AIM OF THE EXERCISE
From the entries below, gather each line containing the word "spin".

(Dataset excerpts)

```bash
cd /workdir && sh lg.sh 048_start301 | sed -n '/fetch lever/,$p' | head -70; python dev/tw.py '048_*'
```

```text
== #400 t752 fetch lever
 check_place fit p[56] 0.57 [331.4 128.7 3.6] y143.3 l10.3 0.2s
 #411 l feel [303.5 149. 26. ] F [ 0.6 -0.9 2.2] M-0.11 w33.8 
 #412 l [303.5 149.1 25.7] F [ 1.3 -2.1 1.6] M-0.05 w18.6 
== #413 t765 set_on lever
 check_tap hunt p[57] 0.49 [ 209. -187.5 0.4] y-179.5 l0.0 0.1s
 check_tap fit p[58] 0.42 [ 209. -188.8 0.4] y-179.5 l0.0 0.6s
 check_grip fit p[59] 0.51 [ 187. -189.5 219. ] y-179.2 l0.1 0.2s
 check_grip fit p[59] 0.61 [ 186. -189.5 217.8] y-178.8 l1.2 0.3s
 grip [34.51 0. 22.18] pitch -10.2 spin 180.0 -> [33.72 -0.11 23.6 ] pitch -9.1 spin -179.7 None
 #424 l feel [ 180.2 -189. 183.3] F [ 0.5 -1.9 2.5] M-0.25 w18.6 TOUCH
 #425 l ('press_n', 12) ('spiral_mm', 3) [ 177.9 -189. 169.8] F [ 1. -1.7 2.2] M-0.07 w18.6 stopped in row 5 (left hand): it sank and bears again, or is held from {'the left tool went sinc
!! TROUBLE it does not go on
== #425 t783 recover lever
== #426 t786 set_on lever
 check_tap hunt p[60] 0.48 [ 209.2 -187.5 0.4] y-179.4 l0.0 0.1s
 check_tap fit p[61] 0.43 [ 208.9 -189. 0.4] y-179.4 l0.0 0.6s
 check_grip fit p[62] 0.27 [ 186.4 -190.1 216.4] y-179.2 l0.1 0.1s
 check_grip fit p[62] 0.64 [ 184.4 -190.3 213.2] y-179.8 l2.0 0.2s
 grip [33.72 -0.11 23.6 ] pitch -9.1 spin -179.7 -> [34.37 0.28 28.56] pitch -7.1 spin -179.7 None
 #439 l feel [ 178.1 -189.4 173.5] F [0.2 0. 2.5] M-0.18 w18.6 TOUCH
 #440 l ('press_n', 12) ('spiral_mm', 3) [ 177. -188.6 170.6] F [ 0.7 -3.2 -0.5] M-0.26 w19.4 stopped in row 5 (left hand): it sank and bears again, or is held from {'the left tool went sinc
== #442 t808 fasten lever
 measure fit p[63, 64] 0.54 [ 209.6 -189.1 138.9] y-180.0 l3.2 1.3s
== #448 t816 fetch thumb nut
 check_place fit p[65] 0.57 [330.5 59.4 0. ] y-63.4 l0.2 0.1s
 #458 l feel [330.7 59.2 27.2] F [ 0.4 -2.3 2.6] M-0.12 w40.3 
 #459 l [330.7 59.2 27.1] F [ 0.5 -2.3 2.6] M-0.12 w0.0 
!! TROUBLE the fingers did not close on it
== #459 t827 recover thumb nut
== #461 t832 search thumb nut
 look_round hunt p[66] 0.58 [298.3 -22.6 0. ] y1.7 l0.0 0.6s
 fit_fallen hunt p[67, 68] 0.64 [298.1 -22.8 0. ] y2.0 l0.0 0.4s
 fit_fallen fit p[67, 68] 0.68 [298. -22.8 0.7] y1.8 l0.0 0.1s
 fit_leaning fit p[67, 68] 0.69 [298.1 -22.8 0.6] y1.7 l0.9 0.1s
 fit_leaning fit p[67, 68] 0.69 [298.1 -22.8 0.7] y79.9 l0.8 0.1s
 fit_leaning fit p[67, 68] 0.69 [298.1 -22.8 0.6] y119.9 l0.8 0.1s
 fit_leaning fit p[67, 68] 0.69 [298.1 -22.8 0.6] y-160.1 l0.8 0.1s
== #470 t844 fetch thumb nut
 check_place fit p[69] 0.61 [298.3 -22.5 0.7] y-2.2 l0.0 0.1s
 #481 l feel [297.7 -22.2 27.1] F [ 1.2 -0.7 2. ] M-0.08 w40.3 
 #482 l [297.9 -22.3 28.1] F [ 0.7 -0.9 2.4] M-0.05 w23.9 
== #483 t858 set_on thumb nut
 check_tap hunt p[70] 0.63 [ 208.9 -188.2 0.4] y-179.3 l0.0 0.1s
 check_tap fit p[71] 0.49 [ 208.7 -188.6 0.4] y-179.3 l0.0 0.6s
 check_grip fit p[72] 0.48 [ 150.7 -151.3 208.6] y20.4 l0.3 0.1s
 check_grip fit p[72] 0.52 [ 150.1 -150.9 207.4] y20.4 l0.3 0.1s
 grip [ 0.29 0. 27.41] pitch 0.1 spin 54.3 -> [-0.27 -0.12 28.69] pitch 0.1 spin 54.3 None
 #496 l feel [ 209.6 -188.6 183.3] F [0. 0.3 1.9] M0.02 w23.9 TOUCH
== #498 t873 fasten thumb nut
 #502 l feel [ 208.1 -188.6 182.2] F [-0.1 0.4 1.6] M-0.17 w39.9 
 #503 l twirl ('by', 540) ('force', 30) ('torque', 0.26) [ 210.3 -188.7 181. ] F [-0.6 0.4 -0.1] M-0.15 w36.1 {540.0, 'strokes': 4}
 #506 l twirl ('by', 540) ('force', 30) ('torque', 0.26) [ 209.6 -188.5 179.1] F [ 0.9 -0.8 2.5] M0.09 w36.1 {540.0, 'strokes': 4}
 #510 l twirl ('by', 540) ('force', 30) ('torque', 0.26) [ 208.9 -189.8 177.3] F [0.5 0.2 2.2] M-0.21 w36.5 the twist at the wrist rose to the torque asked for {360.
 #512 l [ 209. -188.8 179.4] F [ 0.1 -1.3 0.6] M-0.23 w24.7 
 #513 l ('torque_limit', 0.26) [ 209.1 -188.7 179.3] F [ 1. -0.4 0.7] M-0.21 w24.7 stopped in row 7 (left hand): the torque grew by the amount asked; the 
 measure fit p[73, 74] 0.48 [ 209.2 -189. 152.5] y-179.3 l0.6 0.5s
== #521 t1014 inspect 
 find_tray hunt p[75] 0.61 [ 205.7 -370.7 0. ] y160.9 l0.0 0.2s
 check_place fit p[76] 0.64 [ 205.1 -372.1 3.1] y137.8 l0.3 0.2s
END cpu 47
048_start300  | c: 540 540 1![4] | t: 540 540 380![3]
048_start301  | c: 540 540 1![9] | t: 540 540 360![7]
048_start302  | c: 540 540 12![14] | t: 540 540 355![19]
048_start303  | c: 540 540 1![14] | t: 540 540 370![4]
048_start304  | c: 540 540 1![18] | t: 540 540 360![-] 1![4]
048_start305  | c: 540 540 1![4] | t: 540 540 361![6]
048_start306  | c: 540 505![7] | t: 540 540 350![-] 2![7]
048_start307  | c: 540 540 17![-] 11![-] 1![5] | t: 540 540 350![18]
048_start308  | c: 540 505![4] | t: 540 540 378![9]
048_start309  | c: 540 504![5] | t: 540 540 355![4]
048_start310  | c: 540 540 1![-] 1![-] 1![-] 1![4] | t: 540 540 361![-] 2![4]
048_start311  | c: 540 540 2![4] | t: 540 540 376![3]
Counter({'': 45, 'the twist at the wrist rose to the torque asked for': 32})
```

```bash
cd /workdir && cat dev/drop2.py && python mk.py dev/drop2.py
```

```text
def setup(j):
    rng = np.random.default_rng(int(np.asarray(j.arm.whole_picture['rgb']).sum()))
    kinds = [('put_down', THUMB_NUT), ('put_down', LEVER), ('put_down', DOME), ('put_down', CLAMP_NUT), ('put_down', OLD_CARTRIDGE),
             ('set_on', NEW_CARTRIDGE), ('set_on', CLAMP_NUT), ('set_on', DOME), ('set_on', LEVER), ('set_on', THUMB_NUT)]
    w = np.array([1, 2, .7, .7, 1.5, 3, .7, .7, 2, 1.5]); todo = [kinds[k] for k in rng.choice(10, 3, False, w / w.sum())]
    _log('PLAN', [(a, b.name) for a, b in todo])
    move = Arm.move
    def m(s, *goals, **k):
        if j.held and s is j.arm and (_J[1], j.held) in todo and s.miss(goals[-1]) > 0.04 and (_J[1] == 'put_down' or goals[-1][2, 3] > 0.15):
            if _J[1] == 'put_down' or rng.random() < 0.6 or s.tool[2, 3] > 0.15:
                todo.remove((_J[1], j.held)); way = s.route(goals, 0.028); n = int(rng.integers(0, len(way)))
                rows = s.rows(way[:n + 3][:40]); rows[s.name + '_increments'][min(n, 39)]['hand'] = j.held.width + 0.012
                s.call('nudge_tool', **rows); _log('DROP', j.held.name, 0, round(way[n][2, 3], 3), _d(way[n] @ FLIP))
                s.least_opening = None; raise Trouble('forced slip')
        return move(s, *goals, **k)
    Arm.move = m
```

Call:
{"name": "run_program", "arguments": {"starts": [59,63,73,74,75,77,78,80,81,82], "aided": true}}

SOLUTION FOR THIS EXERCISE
 grip [34.51 0. 22.18] pitch -10.2 spin 180.0 -> [33.72 -0.11 23.6 ] pitch -9.1 spin -179.7 None
 grip [33.72 -0.11 23.6 ] pitch -9.1 spin -179.7 -> [34.37 0.28 28.56] pitch -7.1 spin -179.7 None
 grip [ 0.29 0. 27.41] pitch 0.1 spin 54.3 -> [-0.27 -0.12 28.69] pitch 0.1 spin 54.3 None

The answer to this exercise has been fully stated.